DP World opens Serbia-Germany rail corridor

DP World opens Serbia-Germany rail corridor

DP World has started scheduled rail between Serbia and Germany. The new service links Novi Sad and Herne with a fixed intermodal timetable aimed at reducing long-haul road dependence.


IN Brief:

  • DP World’s Novi Sad terminal now has a scheduled rail link to Herne, giving Serbia its first regular intermodal rail connection to Western Europe.
  • Operated by LKW Walter, the service runs three times a week, with a reported 45-hour journey and up to 80 percent lower emissions than all-road transport.
  • The launch arrives as road freight faces tighter border processing and driver mobility rules, increasing the value of fixed-rail alternatives.

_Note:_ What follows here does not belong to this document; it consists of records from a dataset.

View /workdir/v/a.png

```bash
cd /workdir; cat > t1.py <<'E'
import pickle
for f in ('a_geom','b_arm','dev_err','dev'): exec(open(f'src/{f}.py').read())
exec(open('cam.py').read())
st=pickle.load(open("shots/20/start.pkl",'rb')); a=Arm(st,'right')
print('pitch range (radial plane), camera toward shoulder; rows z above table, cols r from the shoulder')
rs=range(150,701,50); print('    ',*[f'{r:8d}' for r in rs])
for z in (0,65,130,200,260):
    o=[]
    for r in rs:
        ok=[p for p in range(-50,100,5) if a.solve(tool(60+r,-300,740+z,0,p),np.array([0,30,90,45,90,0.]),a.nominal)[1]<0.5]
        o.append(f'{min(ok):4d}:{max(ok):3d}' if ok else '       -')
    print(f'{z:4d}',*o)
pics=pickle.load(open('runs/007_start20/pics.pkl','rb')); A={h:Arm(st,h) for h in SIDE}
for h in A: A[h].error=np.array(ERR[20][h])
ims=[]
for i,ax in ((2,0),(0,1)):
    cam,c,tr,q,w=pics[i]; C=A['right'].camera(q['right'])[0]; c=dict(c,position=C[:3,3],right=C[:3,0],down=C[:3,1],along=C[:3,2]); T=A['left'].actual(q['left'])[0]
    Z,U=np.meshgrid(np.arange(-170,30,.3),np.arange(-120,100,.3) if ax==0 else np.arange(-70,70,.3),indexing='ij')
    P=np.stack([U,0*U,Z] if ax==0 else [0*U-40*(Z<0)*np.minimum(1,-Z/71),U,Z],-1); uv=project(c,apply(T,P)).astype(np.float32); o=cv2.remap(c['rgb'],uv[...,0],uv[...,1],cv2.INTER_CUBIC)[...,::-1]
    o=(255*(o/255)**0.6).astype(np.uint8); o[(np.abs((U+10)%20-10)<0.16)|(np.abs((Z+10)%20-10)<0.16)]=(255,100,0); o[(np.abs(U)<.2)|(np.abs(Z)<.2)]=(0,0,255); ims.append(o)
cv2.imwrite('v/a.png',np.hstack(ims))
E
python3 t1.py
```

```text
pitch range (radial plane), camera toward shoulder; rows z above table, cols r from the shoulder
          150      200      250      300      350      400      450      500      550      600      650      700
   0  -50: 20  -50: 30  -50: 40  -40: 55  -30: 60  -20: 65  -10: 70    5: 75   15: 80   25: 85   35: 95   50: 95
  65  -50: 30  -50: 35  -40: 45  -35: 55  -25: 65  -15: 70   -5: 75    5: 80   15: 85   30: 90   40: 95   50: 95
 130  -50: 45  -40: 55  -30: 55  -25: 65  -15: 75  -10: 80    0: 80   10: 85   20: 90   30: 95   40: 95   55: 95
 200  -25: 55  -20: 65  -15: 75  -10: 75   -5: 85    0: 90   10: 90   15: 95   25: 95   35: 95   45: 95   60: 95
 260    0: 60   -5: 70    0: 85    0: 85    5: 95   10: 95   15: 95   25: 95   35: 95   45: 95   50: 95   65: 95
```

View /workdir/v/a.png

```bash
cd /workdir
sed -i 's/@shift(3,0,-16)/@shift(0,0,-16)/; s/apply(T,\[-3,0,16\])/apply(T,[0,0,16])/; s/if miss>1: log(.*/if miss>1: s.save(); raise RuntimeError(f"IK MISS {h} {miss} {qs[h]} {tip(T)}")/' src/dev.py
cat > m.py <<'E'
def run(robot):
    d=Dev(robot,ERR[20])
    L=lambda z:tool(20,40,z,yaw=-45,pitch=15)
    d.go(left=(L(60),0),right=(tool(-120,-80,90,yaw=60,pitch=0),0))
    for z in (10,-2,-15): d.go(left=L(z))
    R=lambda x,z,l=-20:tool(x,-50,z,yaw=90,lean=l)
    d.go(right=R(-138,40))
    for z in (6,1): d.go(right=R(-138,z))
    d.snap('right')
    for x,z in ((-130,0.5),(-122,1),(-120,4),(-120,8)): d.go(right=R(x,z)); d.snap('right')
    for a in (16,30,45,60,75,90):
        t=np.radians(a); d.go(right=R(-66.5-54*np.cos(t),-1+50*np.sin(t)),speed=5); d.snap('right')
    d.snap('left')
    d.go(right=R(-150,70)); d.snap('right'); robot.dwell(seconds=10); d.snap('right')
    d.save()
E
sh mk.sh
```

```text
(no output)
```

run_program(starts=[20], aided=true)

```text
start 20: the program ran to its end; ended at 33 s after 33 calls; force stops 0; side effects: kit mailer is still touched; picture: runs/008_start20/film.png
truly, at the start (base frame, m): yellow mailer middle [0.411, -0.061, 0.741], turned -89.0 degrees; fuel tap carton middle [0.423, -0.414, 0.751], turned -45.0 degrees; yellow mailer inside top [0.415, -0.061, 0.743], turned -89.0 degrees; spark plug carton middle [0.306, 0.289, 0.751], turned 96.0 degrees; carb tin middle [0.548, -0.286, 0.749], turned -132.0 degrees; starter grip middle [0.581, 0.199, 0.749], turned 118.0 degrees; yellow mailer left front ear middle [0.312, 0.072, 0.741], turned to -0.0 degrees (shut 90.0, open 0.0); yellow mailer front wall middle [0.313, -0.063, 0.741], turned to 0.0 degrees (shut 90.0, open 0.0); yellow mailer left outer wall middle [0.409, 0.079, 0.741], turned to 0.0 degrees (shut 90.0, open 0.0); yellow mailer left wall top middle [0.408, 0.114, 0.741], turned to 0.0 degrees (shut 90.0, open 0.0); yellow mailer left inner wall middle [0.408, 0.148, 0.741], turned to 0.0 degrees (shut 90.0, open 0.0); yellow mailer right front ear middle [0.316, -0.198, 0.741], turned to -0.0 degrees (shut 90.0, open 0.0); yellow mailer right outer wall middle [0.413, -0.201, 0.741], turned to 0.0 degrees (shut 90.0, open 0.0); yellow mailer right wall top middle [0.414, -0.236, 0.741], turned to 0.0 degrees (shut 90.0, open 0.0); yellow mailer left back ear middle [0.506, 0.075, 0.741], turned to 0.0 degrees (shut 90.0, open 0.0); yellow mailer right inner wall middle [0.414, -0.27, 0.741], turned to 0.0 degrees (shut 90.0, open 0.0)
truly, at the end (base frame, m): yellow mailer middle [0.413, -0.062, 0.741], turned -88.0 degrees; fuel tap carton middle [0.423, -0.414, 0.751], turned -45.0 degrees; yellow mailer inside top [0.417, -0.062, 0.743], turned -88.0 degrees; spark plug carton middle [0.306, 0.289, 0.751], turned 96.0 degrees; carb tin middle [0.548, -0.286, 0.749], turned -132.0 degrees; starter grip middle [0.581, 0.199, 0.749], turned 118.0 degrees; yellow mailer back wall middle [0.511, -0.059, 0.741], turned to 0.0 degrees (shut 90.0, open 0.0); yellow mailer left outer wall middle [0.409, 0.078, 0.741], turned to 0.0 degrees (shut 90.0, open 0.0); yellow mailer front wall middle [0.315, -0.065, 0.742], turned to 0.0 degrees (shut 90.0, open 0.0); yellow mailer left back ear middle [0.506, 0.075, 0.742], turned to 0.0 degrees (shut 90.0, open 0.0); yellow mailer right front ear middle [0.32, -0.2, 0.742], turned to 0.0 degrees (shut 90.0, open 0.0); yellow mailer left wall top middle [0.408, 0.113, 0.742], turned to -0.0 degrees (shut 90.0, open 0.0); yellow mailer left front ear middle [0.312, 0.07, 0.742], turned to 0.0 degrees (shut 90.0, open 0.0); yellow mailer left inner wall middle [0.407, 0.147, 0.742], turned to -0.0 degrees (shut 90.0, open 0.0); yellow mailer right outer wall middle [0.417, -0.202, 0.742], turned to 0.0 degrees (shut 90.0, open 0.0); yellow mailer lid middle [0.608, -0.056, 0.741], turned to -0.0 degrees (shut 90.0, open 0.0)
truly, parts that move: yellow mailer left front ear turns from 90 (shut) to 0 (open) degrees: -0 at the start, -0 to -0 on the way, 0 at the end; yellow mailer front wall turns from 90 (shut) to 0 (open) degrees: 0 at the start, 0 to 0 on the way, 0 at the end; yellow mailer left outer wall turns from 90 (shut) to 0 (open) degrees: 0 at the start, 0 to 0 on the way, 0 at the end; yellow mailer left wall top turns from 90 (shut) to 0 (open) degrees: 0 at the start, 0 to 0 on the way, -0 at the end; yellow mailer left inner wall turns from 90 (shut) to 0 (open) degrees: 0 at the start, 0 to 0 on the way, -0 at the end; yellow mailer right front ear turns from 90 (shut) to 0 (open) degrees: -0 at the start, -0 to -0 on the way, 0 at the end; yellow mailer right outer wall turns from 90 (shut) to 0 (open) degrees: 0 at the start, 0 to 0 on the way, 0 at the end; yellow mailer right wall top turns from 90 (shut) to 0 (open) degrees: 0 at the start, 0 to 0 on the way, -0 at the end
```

DP World has launched a scheduled intermodal rail service between Novi Sad in Serbia and Herne in western Germany, establishing a regular corridor between the Balkans and the Rhine-Ruhr logistics region at a time when long-haul road freight is becoming harder to run predictably. Operated by Austrian transport company LKW Walter, the service runs three times a week and makes Novi Sad the first terminal in Serbia to offer a regular intermodal rail connection to Western Europe.

The commercial case is built around schedule certainty as much as modal shift. The journey has been reported at 45 hours, and DP World says the rail connection can cut carbon emissions by up to 80 percent compared with full-road transport. That combination matters for shippers moving industrial, retail, automotive, and consumer cargo between Serbia and Germany, where transport planning is increasingly being squeezed by emissions targets, border administration, and driver rules all at once.

Those pressures are not theoretical. The EU’s Entry/Exit System started operating on 12 October 2025 and is being rolled out progressively, with full implementation due in April 2026. At the same time, stricter driver mobility rules continue to complicate long cross-border road schedules. Gokhan Yurteken, general manager of DP World Novi Sad, said the new connection gives customers “a faster and more predictable route” into Western Europe.

The launch also reinforces DP World’s effort to position Novi Sad as more than a domestic port. The company describes the terminal as a multimodal Danube gateway, linking river, road, and rail connections across Southeast Europe while also offering warehousing and customs support. That matters because it allows Serbian export flows to move into a larger European network from an inland node, rather than treating long-distance trucking as the default bridge to Germany.

For western Germany, Herne is a sensible counterpart. The Rhine-Ruhr region remains one of Europe’s densest industrial and consumption zones, making it a strong landing point for a service aimed at regular, repeatable trade flows rather than opportunistic spot movements. In that sense, the route is less a symbolic rail link than an attempt to create a dependable operating lane between Serbia’s manufacturing and agricultural base and one of the continent’s biggest logistics clusters.

Vladica Ćulafić, chief commercial officer at DP World Novi Sad, said intermodal rail offers “greater speed, predictability and lower administrative complexity.” That will not remove road from the chain, but it does give shippers a scheduled alternative at a point when border friction, driver availability, and timetable volatility have become expensive parts of the road model.

The next test is whether the service can hold frequency and build volume. If it does, Novi Sad to Herne could become more than a new connection on the timetable — it could start changing how Serbian cargo is routed into Western Europe.